KSK-Vorstandsmitglied Hartmut Cremer ließ sich den raffinierten Notenschrank von Siegerin Natalie Wiskow in allen Einzelheiten erläutern. Bild: Michael Thalken/Eifeler Presse Agentur/epa
Den ersten Platz beim diesjährigen Wettbewerb belegte Natalie Wiskow. Die junge Frau aus dem Ausbildungsbetrieb „Holzkunst Mostert“ in Rheinbach hatte einen Notenschrank aus europäischem Nussbaum mit türkisfarbenen Einsätzen geschreinert, der jedem Komponisten oder Dirigenten Herzklopfen bereiten dürfte. Die Jury lobte besonders den Mut und die Innovationskraft von Natalie Wiskow, ihre polarisierende Gestaltung (wobei wohl die Materialien und nicht die Wirkung auf den Betrachter gemeint sein dürfte) sowie die außergewöhnliche Umsetzung. Hartmut Cremer ließ sich interessiert das eigenwillige Schränkchen erklären, welches in seinem Inneren nicht nur jede Menge Ablagen für Noten verbirgt, sondern das sich auch mit ein paar Handgriffen in einen Notenständer verwandeln lässt.
Der zweite Preis ging an Benjamin Bonzelet für diesen Barschrank in Ziricote. Bild: Michael Thalken/Eifeler Presse Agentur/epa
Der zweite Platz ging an Benjamin Bonzelet vom Ausbildungsbetrieb Schreinerei Züll aus Mechernich. Der Barschrank in Ziricote, ein hartes mittelamerikanisches Tropenholz, das man mehr aus dem Musikinstrumentenbau kennt, hatte es nicht nur in sich, sondern auch unter sich. Denn das dunkle Möbel stand auf einem hellen Sockel, den die Jury als „mutig“ bezeichnete. Gelobt wurde die außerordentliche, herausragende Verarbeitung. Bonzelet habe mit seiner Arbeit „den Zeitgeist getroffen“. Ganz nebenbei ist der junge Mann auch Innungsbester, weshalb er bei der nächsten Lehrlingslossprechung nochmals geehrt wird.
Für diese Werkbank in massiver Buche landete Robin Schnichels auf Platz drei. Bild: Michael Thalken/Eifeler Presse Agentur/epa
Auf Platz drei landete Robin Schnichels vom Ausbildungsbetrieb Schreinerei Prasmo in Blankenheim. Er schuf eine Werkbank in massiver Buche, an welcher der Jury vor allem die „verrückte Kombination eines Funktionsgegenstandes mit möbelgestalterischen Eigenschaften“ gefiel. Die tolle, klar und ausdruckstark umgesetzte Idee dieser Werkbank dürfte bestimmt auch die konkrete Grundlage für weitere schöne Einfälle von Robin Schnichels sein.

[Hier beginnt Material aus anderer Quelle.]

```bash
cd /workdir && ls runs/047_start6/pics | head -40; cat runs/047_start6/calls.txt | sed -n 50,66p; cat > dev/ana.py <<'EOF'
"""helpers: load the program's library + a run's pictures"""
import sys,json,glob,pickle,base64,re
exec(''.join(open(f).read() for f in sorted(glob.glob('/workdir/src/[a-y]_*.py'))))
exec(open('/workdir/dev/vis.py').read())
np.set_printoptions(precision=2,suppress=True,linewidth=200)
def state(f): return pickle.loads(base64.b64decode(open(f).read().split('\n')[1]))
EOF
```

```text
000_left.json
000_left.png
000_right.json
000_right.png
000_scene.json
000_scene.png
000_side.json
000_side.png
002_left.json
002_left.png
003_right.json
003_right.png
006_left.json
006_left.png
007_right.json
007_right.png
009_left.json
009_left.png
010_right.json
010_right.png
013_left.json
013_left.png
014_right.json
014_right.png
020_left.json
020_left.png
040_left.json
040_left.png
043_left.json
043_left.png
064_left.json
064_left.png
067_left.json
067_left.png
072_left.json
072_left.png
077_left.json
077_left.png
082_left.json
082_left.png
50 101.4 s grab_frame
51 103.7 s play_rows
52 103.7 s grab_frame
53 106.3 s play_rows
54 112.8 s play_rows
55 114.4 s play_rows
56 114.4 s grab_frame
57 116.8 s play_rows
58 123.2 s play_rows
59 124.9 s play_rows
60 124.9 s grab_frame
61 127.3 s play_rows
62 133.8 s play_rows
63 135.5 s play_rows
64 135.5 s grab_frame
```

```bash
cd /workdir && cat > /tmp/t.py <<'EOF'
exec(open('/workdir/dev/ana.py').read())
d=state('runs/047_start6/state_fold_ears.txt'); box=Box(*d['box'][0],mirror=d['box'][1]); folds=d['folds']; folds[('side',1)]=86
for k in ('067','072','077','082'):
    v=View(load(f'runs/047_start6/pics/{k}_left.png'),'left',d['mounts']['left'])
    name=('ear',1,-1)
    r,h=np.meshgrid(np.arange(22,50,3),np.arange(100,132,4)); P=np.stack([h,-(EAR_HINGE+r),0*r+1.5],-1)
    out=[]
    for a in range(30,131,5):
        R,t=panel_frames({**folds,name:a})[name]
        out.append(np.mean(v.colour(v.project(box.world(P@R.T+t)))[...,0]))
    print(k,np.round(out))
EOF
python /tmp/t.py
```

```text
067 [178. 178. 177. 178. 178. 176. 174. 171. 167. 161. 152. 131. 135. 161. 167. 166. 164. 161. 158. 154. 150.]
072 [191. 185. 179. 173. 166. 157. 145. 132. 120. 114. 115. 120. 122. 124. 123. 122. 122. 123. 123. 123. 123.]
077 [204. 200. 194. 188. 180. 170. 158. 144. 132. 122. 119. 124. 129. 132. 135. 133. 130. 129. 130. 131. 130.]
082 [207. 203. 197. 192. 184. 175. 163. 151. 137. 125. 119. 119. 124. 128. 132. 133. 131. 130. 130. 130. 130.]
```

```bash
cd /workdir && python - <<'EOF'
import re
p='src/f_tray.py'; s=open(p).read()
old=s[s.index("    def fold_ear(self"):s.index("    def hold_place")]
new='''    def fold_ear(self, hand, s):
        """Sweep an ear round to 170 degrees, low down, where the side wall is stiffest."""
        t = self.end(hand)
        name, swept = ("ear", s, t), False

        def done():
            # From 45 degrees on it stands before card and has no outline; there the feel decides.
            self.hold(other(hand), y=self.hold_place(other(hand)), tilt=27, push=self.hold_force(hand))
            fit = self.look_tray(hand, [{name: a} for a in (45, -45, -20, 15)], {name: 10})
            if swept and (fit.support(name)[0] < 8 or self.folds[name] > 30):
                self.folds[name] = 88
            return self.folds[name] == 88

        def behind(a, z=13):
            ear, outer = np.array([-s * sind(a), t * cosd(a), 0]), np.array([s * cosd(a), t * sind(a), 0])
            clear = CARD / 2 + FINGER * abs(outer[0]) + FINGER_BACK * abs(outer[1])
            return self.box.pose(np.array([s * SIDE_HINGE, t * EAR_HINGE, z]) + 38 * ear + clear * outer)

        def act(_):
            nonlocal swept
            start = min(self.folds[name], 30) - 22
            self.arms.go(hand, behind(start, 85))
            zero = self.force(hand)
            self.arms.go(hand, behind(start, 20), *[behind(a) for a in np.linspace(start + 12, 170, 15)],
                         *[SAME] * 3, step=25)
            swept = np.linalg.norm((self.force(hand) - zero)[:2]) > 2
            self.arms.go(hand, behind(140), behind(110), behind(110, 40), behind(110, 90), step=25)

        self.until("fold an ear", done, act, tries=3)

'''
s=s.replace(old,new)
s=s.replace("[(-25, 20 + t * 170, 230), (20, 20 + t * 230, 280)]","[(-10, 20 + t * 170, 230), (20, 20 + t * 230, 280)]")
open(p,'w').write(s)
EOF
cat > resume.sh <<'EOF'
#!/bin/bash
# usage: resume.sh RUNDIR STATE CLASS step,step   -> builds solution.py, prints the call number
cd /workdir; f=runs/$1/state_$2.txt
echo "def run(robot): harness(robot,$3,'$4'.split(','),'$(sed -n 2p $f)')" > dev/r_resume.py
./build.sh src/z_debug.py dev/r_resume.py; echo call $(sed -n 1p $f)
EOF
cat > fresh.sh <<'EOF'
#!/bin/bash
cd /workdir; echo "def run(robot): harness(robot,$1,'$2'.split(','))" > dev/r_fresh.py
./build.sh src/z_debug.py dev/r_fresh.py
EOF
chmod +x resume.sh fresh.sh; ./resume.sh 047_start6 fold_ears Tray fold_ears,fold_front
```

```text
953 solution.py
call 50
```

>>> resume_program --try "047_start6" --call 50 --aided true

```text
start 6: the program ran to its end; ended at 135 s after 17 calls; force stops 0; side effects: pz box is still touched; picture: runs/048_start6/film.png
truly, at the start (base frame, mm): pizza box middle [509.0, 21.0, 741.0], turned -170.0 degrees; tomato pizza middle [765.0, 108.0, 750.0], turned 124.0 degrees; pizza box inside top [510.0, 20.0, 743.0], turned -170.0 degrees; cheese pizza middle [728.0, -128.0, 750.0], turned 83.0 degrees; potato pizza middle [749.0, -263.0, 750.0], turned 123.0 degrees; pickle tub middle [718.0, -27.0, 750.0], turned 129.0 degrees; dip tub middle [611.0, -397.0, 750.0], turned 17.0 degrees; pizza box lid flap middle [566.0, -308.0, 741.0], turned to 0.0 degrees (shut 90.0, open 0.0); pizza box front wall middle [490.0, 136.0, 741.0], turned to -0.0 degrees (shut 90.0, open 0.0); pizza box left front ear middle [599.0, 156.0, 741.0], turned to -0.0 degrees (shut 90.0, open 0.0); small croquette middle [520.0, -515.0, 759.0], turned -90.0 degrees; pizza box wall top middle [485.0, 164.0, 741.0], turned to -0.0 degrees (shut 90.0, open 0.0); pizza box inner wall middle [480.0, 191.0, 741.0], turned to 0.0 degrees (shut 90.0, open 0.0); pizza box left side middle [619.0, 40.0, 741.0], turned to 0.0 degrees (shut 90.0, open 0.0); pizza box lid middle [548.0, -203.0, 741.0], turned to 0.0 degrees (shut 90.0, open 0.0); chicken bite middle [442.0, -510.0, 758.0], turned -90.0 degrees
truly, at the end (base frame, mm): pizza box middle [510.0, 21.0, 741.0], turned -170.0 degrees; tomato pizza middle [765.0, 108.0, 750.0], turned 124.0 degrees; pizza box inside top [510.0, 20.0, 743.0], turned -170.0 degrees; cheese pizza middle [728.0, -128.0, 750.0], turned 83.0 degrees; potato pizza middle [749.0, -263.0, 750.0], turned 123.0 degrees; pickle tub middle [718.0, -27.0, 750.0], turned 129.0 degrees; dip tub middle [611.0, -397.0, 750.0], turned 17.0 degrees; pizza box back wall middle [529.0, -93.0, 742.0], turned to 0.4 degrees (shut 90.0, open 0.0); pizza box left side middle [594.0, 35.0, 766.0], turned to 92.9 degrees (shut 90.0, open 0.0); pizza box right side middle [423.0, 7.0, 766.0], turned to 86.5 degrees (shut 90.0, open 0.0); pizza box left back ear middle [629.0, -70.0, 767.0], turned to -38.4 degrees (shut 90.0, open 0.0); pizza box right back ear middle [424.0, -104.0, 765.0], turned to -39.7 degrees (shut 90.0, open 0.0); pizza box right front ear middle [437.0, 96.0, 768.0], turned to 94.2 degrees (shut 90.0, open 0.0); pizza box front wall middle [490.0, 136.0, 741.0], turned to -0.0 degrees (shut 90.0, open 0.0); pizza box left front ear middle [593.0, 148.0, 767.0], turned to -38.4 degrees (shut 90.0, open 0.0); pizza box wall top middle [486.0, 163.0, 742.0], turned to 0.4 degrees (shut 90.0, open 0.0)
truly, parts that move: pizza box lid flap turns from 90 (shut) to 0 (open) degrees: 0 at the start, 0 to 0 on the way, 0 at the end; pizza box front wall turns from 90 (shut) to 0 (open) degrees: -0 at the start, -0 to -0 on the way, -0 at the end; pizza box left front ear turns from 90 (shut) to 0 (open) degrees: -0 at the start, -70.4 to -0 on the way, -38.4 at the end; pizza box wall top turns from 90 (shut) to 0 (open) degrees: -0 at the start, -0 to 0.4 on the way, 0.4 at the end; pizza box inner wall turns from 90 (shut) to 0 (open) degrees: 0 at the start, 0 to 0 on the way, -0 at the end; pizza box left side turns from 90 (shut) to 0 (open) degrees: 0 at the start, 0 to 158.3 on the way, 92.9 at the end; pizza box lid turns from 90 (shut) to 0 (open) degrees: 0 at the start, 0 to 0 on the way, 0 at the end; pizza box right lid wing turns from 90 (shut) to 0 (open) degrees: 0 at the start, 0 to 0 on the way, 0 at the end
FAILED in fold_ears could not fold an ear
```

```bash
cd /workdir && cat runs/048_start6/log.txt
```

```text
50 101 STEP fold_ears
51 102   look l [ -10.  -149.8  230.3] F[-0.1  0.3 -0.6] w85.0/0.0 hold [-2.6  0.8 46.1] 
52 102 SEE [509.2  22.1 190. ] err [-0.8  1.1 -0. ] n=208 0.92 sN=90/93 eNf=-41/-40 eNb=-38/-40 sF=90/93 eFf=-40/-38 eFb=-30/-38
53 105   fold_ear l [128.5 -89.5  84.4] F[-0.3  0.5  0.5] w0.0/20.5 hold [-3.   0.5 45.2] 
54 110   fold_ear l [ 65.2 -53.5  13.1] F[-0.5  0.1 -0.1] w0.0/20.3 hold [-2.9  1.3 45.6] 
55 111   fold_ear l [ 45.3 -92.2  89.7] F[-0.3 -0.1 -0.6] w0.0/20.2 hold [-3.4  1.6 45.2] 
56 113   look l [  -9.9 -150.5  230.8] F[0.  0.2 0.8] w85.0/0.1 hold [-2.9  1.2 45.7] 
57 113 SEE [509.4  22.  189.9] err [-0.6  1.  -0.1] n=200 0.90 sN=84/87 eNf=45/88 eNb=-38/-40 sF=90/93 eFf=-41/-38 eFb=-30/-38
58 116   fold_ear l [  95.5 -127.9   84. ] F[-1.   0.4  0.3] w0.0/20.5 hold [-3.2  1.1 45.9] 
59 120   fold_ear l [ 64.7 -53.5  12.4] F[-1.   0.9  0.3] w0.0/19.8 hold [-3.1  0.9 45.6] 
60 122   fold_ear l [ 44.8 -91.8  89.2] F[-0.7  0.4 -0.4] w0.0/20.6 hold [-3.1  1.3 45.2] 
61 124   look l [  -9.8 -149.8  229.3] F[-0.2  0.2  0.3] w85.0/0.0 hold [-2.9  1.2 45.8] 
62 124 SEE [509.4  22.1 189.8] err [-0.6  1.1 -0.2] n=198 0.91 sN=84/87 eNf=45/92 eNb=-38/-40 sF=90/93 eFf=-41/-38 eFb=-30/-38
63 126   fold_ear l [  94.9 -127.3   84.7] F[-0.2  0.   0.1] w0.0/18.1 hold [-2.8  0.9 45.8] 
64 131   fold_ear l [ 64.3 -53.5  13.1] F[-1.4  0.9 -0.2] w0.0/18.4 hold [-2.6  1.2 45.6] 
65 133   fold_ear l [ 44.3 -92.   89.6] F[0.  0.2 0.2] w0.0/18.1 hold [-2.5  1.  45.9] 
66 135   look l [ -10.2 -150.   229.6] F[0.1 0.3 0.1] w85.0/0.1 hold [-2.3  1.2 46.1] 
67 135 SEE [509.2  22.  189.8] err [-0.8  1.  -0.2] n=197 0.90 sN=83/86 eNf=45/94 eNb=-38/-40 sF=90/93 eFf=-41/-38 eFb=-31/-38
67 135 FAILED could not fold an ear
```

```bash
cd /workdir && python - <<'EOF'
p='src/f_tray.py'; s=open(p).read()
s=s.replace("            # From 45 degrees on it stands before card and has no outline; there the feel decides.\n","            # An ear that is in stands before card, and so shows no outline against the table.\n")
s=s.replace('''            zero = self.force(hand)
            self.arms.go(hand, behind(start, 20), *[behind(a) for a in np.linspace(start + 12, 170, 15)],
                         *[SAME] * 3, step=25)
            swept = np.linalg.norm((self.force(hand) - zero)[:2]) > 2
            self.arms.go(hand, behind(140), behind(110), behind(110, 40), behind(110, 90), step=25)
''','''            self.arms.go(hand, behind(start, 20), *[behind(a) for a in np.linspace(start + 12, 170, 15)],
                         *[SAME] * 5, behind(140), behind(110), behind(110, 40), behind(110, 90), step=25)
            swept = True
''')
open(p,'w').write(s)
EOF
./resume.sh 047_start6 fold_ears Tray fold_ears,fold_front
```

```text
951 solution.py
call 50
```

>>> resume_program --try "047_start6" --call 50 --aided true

Michael Worms erhielt für dieses Bett in rustikaler Eiche eine Belobigung. Bild: Michael Thalken/Eifeler Presse Agentur/epa
Für sein Bett in rustikaler Eiche, das derzeit im BC am Kirchplatz für manchen Kundenscherz sorgt, erhielt Michael Worms vom Ausbildungsbetrieb Helmut Peetz in Kall eine Belobigung. Die schöne Materialauswahl, die optische und haptische Abgrenzung der Materialien und die cleveren Details wie zum Beispiel zwei USB-Anschlüsse am Kopfende stießen bei der Jury auf Gefallen.
Für diesen freihängenden Sekretär von Stefan Steg sprach die Jury ebenfalls eine Belobigung aus. Bild: Michael Thalken/Eifeler Presse Agentur/epa
Eine weitere Belobigung ging an Stefan Steg aus der Schreinerei Hellenthal. Sein freihängender Sekretär überzeugte die Jury durch seine schlichte Eleganz und seine pfiffige Funktionalität.